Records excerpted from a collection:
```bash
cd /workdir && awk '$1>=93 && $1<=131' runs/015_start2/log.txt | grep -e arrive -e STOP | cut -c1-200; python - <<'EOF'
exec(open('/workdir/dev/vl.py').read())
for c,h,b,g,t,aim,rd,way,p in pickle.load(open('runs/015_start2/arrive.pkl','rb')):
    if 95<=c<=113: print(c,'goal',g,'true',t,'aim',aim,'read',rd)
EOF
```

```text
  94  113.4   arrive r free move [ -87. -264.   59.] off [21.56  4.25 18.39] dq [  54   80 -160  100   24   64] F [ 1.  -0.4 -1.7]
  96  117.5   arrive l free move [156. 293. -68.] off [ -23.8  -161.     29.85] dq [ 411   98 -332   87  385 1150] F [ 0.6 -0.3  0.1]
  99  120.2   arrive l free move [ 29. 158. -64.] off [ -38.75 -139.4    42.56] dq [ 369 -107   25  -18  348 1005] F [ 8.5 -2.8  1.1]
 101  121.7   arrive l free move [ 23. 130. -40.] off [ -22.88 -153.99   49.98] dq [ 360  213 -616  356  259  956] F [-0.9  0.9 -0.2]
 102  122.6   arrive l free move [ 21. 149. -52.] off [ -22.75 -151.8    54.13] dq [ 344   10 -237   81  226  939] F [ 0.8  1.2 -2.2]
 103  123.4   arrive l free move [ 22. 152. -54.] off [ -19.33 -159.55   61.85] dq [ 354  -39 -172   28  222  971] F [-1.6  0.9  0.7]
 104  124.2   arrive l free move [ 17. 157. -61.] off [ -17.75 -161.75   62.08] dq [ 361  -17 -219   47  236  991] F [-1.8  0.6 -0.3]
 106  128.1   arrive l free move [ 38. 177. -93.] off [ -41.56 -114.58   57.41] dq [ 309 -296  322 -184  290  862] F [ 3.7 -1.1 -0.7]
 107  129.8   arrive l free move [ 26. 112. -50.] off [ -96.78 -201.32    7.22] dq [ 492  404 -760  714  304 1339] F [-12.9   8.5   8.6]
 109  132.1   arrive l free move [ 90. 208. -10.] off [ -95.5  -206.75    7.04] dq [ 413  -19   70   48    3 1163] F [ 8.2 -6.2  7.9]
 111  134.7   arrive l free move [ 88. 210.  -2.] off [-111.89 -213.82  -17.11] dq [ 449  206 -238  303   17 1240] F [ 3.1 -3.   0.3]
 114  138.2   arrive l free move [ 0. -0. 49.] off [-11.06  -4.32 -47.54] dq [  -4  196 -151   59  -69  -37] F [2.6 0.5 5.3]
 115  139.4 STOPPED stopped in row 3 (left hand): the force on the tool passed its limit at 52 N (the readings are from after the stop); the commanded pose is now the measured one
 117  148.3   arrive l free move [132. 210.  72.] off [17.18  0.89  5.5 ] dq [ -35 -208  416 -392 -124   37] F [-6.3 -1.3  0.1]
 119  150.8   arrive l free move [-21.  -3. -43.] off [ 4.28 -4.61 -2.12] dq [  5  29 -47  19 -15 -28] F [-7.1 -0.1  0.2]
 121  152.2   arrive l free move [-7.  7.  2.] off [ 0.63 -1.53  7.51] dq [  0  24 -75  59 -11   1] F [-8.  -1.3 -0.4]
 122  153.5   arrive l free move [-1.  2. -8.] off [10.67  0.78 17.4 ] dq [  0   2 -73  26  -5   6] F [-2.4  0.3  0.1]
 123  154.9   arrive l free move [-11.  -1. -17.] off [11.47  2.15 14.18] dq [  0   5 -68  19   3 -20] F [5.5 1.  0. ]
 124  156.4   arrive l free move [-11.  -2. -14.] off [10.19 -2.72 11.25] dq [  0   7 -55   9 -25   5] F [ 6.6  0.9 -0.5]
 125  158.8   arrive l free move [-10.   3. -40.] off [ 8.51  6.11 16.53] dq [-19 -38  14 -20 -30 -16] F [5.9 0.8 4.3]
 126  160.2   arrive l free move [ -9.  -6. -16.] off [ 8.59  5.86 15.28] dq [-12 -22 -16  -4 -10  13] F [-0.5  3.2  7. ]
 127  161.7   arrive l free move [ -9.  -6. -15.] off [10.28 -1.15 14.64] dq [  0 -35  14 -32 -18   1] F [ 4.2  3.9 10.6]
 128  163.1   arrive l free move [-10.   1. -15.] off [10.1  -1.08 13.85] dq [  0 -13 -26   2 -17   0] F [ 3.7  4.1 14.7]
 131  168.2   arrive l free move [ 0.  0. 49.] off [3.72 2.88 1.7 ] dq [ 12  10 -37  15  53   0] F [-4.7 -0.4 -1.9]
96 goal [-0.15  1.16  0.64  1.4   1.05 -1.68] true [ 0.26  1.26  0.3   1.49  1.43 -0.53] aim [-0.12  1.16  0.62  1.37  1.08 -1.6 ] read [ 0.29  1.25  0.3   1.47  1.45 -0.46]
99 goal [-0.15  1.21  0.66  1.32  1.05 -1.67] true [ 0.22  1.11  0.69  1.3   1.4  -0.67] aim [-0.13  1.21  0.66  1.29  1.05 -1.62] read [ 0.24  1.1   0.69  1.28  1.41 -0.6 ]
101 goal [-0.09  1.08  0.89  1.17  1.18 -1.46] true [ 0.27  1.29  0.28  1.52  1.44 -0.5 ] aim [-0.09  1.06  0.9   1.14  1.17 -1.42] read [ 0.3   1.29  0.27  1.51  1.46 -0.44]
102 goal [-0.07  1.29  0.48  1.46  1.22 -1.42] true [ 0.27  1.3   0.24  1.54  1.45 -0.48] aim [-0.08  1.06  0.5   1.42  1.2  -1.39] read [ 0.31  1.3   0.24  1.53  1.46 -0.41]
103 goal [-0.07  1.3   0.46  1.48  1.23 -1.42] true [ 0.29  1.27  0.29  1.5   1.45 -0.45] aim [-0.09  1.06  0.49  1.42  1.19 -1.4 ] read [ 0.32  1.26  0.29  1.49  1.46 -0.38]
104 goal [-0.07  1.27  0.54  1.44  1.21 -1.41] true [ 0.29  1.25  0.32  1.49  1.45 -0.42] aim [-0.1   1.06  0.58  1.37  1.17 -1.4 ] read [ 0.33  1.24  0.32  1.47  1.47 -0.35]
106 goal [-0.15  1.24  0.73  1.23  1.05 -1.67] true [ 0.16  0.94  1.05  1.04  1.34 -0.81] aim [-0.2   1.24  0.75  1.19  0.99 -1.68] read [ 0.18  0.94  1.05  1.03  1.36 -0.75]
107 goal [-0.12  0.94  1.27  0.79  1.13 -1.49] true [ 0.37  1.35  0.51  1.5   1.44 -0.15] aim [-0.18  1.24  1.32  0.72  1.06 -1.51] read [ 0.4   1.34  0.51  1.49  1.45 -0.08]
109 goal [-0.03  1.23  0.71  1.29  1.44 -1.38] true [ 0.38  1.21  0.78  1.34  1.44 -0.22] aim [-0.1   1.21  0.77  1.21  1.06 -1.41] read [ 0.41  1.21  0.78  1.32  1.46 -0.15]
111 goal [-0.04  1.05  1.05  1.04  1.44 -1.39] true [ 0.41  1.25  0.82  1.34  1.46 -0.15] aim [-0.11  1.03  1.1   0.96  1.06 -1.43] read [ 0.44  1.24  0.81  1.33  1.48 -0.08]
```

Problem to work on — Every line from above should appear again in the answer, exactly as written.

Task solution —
```bash
cd /workdir && awk '$1>=93 && $1<=131' runs/015_start2/log.txt | grep -e arrive -e STOP | cut -c1-200; python - <<'EOF'
exec(open('/workdir/dev/vl.py').read())
for c,h,b,g,t,aim,rd,way,p in pickle.load(open('runs/015_start2/arrive.pkl','rb')):
    if 95<=c<=113: print(c,'goal',g,'true',t,'aim',aim,'read',rd)
EOF
```

```text
  94  113.4   arrive r free move [ -87. -264.   59.] off [21.56  4.25 18.39] dq [  54   80 -160  100   24   64] F [ 1.  -0.4 -1.7]
  96  117.5   arrive l free move [156. 293. -68.] off [ -23.8  -161.     29.85] dq [ 411   98 -332   87  385 1150] F [ 0.6 -0.3  0.1]
  99  120.2   arrive l free move [ 29. 158. -64.] off [ -38.75 -139.4    42.56] dq [ 369 -107   25  -18  348 1005] F [ 8.5 -2.8  1.1]
 101  121.7   arrive l free move [ 23. 130. -40.] off [ -22.88 -153.99   49.98] dq [ 360  213 -616  356  259  956] F [-0.9  0.9 -0.2]
 102  122.6   arrive l free move [ 21. 149. -52.] off [ -22.75 -151.8    54.13] dq [ 344   10 -237   81  226  939] F [ 0.8  1.2 -2.2]
 103  123.4   arrive l free move [ 22. 152. -54.] off [ -19.33 -159.55   61.85] dq [ 354  -39 -172   28  222  971] F [-1.6  0.9  0.7]
 104  124.2   arrive l free move [ 17. 157. -61.] off [ -17.75 -161.75   62.08] dq [ 361  -17 -219   47  236  991] F [-1.8  0.6 -0.3]
 106  128.1   arrive l free move [ 38. 177. -93.] off [ -41.56 -114.58   57.41] dq [ 309 -296  322 -184  290  862] F [ 3.7 -1.1 -0.7]
 107  129.8   arrive l free move [ 26. 112. -50.] off [ -96.78 -201.32    7.22] dq [ 492  404 -760  714  304 1339] F [-12.9   8.5   8.6]
 109  132.1   arrive l free move [ 90. 208. -10.] off [ -95.5  -206.75    7.04] dq [ 413  -19   70   48    3 1163] F [ 8.2 -6.2  7.9]
 111  134.7   arrive l free move [ 88. 210.  -2.] off [-111.89 -213.82  -17.11] dq [ 449  206 -238  303   17 1240] F [ 3.1 -3.   0.3]
 114  138.2   arrive l free move [ 0. -0. 49.] off [-11.06  -4.32 -47.54] dq [  -4  196 -151   59  -69  -37] F [2.6 0.5 5.3]
 115  139.4 STOPPED stopped in row 3 (left hand): the force on the tool passed its limit at 52 N (the readings are from after the stop); the commanded pose is now the measured one
 117  148.3   arrive l free move [132. 210.  72.] off [17.18  0.89  5.5 ] dq [ -35 -208  416 -392 -124   37] F [-6.3 -1.3  0.1]
 119  150.8   arrive l free move [-21.  -3. -43.] off [ 4.28 -4.61 -2.12] dq [  5  29 -47  19 -15 -28] F [-7.1 -0.1  0.2]
 121  152.2   arrive l free move [-7.  7.  2.] off [ 0.63 -1.53  7.51] dq [  0  24 -75  59 -11   1] F [-8.  -1.3 -0.4]
 122  153.5   arrive l free move [-1.  2. -8.] off [10.67  0.78 17.4 ] dq [  0   2 -73  26  -5   6] F [-2.4  0.3  0.1]
 123  154.9   arrive l free move [-11.  -1. -17.] off [11.47  2.15 14.18] dq [  0   5 -68  19   3 -20] F [5.5 1.  0. ]
 124  156.4   arrive l free move [-11.  -2. -14.] off [10.19 -2.72 11.25] dq [  0   7 -55   9 -25   5] F [ 6.6  0.9 -0.5]
 125  158.8   arrive l free move [-10.   3. -40.] off [ 8.51  6.11 16.53] dq [-19 -38  14 -20 -30 -16] F [5.9 0.8 4.3]
 126  160.2   arrive l free move [ -9.  -6. -16.] off [ 8.59  5.86 15.28] dq [-12 -22 -16  -4 -10  13] F [-0.5  3.2  7. ]
 127  161.7   arrive l free move [ -9.  -6. -15.] off [10.28 -1.15 14.64] dq [  0 -35  14 -32 -18   1] F [ 4.2  3.9 10.6]
 128  163.1   arrive l free move [-10.   1. -15.] off [10.1  -1.08 13.85] dq [  0 -13 -26   2 -17   0] F [ 3.7  4.1 14.7]
 131  168.2   arrive l free move [ 0.  0. 49.] off [3.72 2.88 1.7 ] dq [ 12  10 -37  15  53   0] F [-4.7 -0.4 -1.9]
96 goal [-0.15  1.16  0.64  1.4   1.05 -1.68] true [ 0.26  1.26  0.3   1.49  1.43 -0.53] aim [-0.12  1.16  0.62  1.37  1.08 -1.6 ] read [ 0.29  1.25  0.3   1.47  1.45 -0.46]
99 goal [-0.15  1.21  0.66  1.32  1.05 -1.67] true [ 0.22  1.11  0.69  1.3   1.4  -0.67] aim [-0.13  1.21  0.66  1.29  1.05 -1.62] read [ 0.24  1.1   0.69  1.28  1.41 -0.6 ]
101 goal [-0.09  1.08  0.89  1.17  1.18 -1.46] true [ 0.27  1.29  0.28  1.52  1.44 -0.5 ] aim [-0.09  1.06  0.9   1.14  1.17 -1.42] read [ 0.3   1.29  0.27  1.51  1.46 -0.44]
102 goal [-0.07  1.29  0.48  1.46  1.22 -1.42] true [ 0.27  1.3   0.24  1.54  1.45 -0.48] aim [-0.08  1.06  0.5   1.42  1.2  -1.39] read [ 0.31  1.3   0.24  1.53  1.46 -0.41]
103 goal [-0.07  1.3   0.46  1.48  1.23 -1.42] true [ 0.29  1.27  0.29  1.5   1.45 -0.45] aim [-0.09  1.06  0.49  1.42  1.19 -1.4 ] read [ 0.32  1.26  0.29  1.49  1.46 -0.38]
104 goal [-0.07  1.27  0.54  1.44  1.21 -1.41] true [ 0.29  1.25  0.32  1.49  1.45 -0.42] aim [-0.1   1.06  0.58  1.37  1.17 -1.4 ] read [ 0.33  1.24  0.32  1.47  1.47 -0.35]
106 goal [-0.15  1.24  0.73  1.23  1.05 -1.67] true [ 0.16  0.94  1.05  1.04  1.34 -0.81] aim [-0.2   1.24  0.75  1.19  0.99 -1.68] read [ 0.18  0.94  1.05  1.03  1.36 -0.75]
107 goal [-0.12  0.94  1.27  0.79  1.13 -1.49] true [ 0.37  1.35  0.51  1.5   1.44 -0.15] aim [-0.18  1.24  1.32  0.72  1.06 -1.51] read [ 0.4   1.34  0.51  1.49  1.45 -0.08]
109 goal [-0.03  1.23  0.71  1.29  1.44 -1.38] true [ 0.38  1.21  0.78  1.34  1.44 -0.22] aim [-0.1   1.21  0.77  1.21  1.06 -1.41] read [ 0.41  1.21  0.78  1.32  1.46 -0.15]
111 goal [-0.04  1.05  1.05  1.04  1.44 -1.39] true [ 0.41  1.25  0.82  1.34  1.46 -0.15] aim [-0.11  1.03  1.1   0.96  1.06 -1.43] read [ 0.44  1.24  0.81  1.33  1.48 -0.08]
```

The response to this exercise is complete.